The culture here in New Zealand seems to be a fascinating hybrid of Scottish and Maori. One branch of the Young lineage comes from Paisley, which was also one of the places in Scotland that saw a huge amount of emigration to New Zealand in the 1800s.  And I’ve been fascinated by the cultures of the South Pacific islanders — especially their language, mythology, and ethnoastronomy — since reading Paul Theroux’s The Happy Isles of Oceania in my 20s.

I kept hearing that New Zealand was like “being in Middle-Earth” but the truth has been more complicated.  Just as the culture contains strains of Scottish and Maori, so too does the ecology seem to hybridize pastoral Scotland/England/Ireland and tropical South Pacific.

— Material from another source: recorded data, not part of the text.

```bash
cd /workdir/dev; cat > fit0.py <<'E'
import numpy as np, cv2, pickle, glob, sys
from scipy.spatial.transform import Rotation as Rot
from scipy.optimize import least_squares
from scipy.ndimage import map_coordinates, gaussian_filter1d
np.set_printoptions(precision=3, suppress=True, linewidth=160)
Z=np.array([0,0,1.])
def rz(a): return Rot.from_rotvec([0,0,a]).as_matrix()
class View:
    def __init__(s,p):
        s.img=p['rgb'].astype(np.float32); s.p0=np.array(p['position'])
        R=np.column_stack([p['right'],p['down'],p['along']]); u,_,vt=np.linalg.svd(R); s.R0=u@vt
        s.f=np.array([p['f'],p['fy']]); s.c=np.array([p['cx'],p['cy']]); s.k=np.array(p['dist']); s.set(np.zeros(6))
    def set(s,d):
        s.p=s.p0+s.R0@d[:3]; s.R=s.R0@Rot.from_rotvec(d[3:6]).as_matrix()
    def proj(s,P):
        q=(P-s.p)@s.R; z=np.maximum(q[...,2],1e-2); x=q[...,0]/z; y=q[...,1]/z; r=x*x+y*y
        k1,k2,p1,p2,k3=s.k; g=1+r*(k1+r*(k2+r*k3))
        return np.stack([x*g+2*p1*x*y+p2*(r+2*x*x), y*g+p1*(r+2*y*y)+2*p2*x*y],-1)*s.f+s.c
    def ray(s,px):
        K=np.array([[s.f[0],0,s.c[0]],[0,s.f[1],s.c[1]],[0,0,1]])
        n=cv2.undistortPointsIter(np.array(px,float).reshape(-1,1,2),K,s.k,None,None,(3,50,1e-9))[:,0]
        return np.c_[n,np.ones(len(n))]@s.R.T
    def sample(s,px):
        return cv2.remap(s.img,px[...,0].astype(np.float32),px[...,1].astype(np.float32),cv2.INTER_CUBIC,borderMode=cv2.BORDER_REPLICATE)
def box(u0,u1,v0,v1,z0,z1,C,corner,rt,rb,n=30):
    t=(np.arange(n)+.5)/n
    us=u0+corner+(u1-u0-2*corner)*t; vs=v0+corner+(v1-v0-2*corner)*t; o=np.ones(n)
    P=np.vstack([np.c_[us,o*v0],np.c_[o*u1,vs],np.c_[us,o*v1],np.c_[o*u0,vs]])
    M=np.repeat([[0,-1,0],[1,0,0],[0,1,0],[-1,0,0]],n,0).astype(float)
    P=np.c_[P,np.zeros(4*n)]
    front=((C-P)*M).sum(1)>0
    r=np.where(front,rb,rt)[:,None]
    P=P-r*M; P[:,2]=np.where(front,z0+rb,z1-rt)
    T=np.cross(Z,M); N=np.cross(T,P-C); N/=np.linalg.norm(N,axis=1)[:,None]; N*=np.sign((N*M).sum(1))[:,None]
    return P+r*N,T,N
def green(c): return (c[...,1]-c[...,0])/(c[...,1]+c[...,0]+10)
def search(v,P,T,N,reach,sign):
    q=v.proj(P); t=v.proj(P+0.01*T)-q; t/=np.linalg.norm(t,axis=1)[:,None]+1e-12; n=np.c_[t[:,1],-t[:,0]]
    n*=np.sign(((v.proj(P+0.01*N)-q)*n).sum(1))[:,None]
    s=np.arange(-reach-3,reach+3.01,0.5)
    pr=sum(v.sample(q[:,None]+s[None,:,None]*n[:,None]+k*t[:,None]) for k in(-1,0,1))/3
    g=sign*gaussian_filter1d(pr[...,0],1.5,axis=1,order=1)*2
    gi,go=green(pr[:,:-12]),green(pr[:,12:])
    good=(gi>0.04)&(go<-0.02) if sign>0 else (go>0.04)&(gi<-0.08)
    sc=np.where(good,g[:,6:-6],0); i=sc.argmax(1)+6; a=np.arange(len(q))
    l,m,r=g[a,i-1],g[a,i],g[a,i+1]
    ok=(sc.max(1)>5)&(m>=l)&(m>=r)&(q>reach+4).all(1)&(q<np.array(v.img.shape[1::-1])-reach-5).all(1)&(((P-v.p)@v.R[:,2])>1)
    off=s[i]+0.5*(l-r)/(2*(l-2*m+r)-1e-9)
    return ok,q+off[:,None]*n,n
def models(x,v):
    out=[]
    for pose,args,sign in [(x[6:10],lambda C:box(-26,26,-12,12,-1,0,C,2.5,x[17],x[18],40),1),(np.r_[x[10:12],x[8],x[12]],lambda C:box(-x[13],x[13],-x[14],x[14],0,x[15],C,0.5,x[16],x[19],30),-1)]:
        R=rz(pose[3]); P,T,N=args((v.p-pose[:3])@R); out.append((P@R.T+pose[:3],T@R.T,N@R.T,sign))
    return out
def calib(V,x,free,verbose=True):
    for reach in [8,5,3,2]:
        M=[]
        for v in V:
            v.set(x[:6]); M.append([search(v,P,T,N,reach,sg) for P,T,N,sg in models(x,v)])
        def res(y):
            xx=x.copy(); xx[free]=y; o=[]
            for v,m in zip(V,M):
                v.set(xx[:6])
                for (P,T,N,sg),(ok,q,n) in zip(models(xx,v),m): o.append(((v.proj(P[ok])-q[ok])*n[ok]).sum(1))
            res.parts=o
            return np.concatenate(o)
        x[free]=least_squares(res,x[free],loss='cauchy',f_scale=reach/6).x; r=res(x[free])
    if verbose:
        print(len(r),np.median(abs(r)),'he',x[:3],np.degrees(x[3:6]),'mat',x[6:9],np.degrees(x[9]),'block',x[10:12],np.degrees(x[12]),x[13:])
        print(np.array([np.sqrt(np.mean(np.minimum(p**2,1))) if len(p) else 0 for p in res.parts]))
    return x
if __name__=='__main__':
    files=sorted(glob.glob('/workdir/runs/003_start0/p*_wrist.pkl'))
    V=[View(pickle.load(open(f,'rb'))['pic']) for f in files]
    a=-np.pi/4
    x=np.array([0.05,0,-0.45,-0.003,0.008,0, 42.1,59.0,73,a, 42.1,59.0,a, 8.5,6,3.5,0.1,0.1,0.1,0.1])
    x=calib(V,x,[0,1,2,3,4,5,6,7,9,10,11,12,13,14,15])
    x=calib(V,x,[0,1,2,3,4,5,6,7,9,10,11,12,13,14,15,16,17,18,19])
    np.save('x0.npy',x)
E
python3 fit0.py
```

Now, IANAB (“I am not a botanist”) but it’s jarring to see a rolling, grassy hillside peppered with sheep and then…a palm tree.  There are parts of the North Island that, sure, look like the Pacific Northwest.  But there are also large swathes that look like a particularly well-watered San Diego.  There are even parts that are downright jungly.  (Fun fact:  the Chinese word for “jungle” 丛林 translates literally to “clump forest”.)

You could just as easily say that New Zealand is Jurassic Park as you could that it’s Middle-Earth.

We’ll see if this holds for the South Island when I get there.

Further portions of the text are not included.